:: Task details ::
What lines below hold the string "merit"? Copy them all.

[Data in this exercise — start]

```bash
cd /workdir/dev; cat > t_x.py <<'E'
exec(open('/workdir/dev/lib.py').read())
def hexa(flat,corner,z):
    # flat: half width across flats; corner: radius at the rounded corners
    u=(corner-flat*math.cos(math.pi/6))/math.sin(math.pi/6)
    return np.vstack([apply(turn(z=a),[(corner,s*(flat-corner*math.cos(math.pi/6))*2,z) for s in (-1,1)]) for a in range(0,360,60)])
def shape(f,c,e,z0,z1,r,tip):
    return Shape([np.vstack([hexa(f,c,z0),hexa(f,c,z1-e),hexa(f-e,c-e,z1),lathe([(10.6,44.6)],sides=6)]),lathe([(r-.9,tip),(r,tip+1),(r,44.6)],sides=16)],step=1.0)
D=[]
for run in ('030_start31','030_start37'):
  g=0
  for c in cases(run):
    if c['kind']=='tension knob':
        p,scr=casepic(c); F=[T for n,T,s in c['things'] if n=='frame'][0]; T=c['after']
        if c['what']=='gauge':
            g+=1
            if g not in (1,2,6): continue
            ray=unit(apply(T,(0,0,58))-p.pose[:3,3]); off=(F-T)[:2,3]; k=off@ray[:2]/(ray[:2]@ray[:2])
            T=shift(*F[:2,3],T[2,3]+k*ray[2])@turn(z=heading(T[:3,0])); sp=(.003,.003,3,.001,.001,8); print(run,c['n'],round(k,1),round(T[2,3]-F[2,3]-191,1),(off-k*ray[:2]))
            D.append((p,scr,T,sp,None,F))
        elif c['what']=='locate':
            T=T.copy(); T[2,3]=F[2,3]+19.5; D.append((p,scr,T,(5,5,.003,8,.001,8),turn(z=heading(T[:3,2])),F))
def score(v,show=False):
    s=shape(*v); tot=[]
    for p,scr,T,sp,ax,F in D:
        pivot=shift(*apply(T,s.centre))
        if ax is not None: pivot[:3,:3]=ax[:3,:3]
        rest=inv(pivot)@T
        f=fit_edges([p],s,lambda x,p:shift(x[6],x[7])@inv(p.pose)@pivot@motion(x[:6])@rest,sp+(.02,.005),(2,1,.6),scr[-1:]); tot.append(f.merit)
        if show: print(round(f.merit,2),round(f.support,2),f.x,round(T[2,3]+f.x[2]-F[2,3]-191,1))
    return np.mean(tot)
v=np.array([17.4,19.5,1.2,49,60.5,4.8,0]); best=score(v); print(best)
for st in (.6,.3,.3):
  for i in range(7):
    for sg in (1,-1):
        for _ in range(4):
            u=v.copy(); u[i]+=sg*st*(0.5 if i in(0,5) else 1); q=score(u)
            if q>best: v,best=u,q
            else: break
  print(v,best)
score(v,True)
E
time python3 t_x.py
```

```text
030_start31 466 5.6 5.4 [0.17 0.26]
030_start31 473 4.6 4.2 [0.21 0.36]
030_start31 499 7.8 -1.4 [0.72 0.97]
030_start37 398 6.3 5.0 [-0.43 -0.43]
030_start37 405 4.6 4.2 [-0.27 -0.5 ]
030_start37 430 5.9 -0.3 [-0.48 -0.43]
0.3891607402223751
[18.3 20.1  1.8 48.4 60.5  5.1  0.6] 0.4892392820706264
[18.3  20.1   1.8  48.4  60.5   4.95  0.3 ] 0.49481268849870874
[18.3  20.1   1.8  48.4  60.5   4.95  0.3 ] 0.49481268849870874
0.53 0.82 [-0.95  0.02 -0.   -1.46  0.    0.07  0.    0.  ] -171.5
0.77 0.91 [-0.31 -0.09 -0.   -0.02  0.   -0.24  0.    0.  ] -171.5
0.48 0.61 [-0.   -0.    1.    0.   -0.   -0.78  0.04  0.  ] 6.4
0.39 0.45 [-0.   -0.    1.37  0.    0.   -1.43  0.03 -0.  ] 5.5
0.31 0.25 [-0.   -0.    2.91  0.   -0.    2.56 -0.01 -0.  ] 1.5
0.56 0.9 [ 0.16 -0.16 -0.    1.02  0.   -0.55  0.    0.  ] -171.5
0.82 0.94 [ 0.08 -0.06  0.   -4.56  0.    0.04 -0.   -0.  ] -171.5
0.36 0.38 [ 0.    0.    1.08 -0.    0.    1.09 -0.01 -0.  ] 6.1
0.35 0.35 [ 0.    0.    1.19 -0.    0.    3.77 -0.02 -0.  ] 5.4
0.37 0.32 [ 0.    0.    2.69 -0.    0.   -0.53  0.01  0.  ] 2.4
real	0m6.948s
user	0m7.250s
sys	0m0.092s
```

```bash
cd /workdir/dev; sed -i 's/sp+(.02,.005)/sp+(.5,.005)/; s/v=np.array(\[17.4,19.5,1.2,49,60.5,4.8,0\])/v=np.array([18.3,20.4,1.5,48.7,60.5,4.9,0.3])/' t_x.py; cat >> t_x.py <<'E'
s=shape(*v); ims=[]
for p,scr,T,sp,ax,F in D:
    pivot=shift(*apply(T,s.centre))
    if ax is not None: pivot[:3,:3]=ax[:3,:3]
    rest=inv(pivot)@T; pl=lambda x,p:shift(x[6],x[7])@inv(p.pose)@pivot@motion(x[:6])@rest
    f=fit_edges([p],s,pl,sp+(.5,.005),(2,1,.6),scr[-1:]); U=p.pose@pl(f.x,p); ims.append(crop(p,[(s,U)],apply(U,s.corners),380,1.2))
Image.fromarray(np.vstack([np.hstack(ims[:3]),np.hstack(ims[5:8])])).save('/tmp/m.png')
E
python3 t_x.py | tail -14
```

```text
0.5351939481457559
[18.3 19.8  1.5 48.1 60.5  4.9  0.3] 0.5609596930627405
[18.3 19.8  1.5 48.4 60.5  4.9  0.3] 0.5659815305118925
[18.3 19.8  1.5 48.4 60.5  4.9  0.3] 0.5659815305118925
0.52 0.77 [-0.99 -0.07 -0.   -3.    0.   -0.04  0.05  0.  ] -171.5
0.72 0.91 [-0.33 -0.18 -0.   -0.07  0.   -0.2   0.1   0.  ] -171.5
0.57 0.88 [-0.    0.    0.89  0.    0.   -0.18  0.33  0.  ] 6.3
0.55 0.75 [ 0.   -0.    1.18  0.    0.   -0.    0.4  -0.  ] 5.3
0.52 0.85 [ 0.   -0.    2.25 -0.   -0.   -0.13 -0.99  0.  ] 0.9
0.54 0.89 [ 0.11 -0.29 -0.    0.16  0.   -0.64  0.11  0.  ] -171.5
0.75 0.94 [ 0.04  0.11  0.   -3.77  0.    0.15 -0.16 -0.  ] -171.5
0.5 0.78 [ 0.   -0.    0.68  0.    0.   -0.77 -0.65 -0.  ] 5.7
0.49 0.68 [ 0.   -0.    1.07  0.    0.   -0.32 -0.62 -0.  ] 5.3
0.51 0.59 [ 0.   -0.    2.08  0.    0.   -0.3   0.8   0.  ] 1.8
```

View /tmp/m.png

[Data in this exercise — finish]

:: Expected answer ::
        f=fit_edges([p],s,lambda x,p:shift(x[6],x[7])@inv(p.pose)@pivot@motion(x[:6])@rest,sp+(.02,.005),(2,1,.6),scr[-1:]); tot.append(f.merit)
        if show: print(round(f.merit,2),round(f.support,2),f.x,round(T[2,3]+f.x[2]-F[2,3]-191,1))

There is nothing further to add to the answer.